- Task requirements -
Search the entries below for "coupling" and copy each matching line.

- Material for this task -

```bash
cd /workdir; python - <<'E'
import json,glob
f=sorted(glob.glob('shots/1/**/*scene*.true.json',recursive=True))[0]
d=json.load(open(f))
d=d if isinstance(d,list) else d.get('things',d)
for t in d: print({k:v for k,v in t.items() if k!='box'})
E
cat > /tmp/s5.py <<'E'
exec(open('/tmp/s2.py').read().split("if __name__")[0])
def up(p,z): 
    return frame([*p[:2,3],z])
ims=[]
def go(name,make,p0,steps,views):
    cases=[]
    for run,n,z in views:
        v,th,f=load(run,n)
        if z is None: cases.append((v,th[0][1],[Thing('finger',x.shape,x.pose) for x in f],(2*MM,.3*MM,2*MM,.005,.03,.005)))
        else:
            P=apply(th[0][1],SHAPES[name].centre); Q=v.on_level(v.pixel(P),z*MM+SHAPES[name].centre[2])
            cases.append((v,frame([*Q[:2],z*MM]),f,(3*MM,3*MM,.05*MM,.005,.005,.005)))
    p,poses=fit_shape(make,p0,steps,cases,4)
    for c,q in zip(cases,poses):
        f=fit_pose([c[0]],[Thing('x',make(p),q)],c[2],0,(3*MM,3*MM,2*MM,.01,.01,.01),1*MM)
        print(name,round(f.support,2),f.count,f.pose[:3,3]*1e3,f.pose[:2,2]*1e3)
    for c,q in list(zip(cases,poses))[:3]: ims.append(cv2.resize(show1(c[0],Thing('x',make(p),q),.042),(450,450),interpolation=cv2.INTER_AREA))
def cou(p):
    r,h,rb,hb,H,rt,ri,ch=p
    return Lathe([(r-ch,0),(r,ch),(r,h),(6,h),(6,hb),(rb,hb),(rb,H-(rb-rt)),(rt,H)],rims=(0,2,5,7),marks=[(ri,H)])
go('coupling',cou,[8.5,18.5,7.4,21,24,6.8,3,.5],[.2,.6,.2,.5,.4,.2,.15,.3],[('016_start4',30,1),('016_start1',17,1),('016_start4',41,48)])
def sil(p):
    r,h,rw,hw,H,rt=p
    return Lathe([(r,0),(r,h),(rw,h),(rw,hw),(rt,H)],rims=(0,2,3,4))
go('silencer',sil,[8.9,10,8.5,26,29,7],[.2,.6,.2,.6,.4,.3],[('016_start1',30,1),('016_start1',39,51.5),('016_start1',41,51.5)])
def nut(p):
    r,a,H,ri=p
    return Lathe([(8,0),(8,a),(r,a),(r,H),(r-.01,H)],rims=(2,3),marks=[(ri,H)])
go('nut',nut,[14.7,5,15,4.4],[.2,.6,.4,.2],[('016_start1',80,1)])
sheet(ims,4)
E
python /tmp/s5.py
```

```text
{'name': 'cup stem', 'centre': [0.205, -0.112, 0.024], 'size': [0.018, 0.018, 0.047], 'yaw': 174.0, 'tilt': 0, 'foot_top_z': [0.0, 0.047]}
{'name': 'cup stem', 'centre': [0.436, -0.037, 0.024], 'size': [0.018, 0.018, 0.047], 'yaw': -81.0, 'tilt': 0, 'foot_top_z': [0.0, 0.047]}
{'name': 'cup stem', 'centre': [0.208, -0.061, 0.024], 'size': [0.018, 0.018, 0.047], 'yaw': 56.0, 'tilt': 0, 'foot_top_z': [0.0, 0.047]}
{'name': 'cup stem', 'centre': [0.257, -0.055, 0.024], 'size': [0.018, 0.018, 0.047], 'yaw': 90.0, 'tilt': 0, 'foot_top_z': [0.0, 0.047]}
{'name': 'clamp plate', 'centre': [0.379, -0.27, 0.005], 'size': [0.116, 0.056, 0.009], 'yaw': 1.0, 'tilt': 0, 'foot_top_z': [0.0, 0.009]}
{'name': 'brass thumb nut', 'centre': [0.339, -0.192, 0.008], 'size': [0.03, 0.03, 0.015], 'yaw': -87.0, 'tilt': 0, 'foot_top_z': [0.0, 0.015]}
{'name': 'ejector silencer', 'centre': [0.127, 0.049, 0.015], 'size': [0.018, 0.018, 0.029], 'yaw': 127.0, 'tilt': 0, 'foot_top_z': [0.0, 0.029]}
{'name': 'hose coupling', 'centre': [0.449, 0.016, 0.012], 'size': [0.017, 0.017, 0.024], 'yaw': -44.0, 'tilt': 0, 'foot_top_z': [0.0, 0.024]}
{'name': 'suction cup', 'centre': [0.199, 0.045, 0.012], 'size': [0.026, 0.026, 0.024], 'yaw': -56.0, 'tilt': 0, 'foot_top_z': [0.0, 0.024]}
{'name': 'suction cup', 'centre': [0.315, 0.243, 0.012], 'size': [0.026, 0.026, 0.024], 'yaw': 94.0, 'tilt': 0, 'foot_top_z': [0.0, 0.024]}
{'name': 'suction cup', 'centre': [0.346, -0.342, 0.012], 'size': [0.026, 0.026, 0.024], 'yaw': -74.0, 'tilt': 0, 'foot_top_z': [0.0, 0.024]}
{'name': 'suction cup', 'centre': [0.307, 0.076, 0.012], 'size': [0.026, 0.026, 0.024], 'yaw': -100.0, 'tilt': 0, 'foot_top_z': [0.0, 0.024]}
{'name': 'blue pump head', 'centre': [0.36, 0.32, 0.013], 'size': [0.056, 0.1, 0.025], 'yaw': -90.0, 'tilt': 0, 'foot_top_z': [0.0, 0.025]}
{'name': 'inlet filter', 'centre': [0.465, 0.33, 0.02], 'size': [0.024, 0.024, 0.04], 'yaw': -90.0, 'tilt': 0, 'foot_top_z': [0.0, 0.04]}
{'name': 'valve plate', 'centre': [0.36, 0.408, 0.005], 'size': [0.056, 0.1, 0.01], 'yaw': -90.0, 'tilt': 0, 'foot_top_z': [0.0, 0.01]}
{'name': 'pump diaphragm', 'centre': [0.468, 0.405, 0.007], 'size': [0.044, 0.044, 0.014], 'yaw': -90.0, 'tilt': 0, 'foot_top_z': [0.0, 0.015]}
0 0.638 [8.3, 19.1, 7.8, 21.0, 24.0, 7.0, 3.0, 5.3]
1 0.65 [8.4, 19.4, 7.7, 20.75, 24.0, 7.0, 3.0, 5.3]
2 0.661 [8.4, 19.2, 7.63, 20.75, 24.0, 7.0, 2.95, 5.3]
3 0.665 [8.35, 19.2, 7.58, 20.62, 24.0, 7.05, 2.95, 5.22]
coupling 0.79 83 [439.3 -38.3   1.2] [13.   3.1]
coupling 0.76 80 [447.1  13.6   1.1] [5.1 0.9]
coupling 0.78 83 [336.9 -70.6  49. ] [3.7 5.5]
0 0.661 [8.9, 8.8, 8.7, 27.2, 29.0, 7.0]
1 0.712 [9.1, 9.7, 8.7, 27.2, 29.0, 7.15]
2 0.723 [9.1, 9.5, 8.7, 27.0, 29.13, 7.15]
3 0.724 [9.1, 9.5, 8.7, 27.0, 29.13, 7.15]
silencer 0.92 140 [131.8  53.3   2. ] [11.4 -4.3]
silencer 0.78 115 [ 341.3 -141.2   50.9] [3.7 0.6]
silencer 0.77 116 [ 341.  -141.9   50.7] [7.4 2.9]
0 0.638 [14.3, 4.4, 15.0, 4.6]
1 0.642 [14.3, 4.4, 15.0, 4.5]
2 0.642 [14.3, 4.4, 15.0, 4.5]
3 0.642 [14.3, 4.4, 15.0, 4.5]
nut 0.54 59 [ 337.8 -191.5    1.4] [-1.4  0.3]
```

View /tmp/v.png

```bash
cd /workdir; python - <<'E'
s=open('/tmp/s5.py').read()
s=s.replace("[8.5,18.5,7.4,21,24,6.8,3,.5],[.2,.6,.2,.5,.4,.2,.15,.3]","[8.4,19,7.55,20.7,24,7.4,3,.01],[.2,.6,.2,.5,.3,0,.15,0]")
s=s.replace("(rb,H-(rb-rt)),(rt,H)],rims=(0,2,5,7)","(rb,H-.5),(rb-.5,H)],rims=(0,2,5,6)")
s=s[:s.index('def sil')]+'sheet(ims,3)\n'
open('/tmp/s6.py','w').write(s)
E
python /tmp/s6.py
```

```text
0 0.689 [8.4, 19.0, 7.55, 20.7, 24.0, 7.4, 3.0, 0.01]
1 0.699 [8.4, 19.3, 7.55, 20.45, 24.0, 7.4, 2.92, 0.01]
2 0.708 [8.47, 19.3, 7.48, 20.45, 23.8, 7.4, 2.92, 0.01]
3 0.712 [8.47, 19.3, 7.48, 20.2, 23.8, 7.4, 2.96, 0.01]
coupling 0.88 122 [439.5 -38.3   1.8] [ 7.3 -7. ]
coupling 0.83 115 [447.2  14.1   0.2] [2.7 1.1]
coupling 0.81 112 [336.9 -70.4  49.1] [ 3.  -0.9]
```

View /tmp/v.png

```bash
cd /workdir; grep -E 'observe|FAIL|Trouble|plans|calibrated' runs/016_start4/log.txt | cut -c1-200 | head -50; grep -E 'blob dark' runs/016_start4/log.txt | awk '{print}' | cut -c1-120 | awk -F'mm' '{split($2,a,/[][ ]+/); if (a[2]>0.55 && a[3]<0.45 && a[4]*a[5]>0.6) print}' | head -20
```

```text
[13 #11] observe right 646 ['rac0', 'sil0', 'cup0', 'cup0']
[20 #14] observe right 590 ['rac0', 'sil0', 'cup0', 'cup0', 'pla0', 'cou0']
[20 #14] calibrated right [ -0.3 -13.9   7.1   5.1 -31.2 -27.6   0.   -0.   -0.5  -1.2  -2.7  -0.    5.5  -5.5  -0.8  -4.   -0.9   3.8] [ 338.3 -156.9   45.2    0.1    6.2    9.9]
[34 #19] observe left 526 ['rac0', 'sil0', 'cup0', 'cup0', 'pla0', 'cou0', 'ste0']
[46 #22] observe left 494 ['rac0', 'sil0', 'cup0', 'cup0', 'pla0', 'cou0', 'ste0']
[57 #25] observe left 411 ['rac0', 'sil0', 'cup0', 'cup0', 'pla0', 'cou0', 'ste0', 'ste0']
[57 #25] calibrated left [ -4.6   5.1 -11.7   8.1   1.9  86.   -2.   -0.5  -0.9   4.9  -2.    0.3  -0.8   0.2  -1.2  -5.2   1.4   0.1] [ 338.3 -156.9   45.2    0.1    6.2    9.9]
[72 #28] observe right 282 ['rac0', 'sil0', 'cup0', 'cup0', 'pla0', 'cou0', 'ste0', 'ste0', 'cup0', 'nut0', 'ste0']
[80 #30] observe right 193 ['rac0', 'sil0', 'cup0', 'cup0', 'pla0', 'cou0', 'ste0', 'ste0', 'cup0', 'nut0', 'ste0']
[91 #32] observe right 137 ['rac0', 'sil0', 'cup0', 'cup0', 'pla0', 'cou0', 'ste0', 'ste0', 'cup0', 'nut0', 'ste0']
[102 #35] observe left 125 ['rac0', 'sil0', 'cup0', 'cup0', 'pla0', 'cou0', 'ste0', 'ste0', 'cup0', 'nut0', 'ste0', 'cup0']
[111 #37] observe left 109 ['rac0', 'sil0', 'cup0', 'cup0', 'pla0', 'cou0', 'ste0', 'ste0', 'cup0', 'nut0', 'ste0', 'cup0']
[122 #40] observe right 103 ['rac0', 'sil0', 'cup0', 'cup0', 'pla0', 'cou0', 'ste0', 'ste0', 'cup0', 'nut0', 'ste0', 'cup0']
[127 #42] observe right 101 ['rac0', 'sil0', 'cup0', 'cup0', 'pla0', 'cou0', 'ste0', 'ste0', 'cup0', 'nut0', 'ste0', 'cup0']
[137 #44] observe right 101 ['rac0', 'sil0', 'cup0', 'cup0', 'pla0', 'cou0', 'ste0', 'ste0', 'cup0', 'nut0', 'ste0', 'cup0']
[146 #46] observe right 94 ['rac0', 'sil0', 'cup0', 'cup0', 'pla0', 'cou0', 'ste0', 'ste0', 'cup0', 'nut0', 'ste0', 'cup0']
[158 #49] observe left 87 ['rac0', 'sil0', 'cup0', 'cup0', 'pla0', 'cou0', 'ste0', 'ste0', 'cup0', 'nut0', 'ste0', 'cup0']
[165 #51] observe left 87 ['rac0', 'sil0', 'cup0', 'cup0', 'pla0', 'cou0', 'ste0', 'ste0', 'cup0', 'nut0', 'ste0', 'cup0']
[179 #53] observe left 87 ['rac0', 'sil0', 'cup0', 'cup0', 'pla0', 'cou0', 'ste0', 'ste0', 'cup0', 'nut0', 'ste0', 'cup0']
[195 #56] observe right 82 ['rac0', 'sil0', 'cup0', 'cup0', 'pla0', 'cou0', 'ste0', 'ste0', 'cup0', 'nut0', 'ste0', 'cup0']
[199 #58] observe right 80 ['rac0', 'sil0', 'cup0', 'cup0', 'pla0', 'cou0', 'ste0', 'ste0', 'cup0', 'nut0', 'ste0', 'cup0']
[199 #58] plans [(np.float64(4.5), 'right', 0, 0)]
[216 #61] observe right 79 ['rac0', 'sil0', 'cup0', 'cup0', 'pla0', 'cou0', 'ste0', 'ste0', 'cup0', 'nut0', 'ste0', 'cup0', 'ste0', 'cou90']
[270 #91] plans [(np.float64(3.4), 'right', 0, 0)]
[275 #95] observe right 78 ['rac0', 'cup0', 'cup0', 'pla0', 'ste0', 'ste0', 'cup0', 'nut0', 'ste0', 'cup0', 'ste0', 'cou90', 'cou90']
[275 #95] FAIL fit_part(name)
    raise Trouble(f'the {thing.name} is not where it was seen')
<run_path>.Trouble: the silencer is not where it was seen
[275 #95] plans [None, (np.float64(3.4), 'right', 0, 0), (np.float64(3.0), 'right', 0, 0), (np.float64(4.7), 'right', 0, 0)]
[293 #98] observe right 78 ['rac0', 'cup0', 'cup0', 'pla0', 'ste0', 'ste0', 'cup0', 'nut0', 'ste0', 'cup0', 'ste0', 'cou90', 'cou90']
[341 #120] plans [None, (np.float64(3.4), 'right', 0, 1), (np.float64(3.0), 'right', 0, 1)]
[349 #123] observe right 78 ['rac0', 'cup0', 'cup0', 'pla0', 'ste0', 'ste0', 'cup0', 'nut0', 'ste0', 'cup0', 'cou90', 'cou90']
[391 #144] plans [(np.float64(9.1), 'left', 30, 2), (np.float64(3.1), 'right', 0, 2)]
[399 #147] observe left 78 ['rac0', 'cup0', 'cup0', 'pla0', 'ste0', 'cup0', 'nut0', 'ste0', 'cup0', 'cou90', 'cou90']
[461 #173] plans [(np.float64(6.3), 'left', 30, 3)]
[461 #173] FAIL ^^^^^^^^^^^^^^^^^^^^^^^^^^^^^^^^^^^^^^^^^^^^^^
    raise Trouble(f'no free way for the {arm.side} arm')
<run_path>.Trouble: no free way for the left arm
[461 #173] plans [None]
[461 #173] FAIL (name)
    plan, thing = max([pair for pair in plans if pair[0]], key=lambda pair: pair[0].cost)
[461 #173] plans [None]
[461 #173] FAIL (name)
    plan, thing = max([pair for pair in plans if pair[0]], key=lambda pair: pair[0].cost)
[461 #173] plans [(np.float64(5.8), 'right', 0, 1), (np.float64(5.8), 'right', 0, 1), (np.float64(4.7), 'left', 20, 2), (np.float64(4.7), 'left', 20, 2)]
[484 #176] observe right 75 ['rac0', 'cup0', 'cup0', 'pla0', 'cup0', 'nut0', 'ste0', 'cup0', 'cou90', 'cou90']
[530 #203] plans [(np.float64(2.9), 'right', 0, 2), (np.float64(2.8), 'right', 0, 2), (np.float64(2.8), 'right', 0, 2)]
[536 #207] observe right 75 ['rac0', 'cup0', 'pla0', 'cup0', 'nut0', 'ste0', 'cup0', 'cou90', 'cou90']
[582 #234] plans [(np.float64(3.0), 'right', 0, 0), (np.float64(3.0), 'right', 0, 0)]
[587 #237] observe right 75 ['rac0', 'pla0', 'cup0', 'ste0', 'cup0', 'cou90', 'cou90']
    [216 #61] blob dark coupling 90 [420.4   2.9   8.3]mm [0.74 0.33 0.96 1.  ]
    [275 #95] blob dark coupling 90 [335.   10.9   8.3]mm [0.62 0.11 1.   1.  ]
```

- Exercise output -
go('coupling',cou,[8.5,18.5,7.4,21,24,6.8,3,.5],[.2,.6,.2,.5,.4,.2,.15,.3],[('016_start4',30,1),('016_start1',17,1),('016_start4',41,48)])
{'name': 'hose coupling', 'centre': [0.449, 0.016, 0.012], 'size': [0.017, 0.017, 0.024], 'yaw': -44.0, 'tilt': 0, 'foot_top_z': [0.0, 0.024]}
coupling 0.79 83 [439.3 -38.3   1.2] [13.   3.1]
coupling 0.76 80 [447.1  13.6   1.1] [5.1 0.9]
coupling 0.78 83 [336.9 -70.6  49. ] [3.7 5.5]
coupling 0.88 122 [439.5 -38.3   1.8] [ 7.3 -7. ]
coupling 0.83 115 [447.2  14.1   0.2] [2.7 1.1]
coupling 0.81 112 [336.9 -70.4  49.1] [ 3.  -0.9]
    [216 #61] blob dark coupling 90 [420.4   2.9   8.3]mm [0.74 0.33 0.96 1.  ]
    [275 #95] blob dark coupling 90 [335.   10.9   8.3]mm [0.62 0.11 1.   1.  ]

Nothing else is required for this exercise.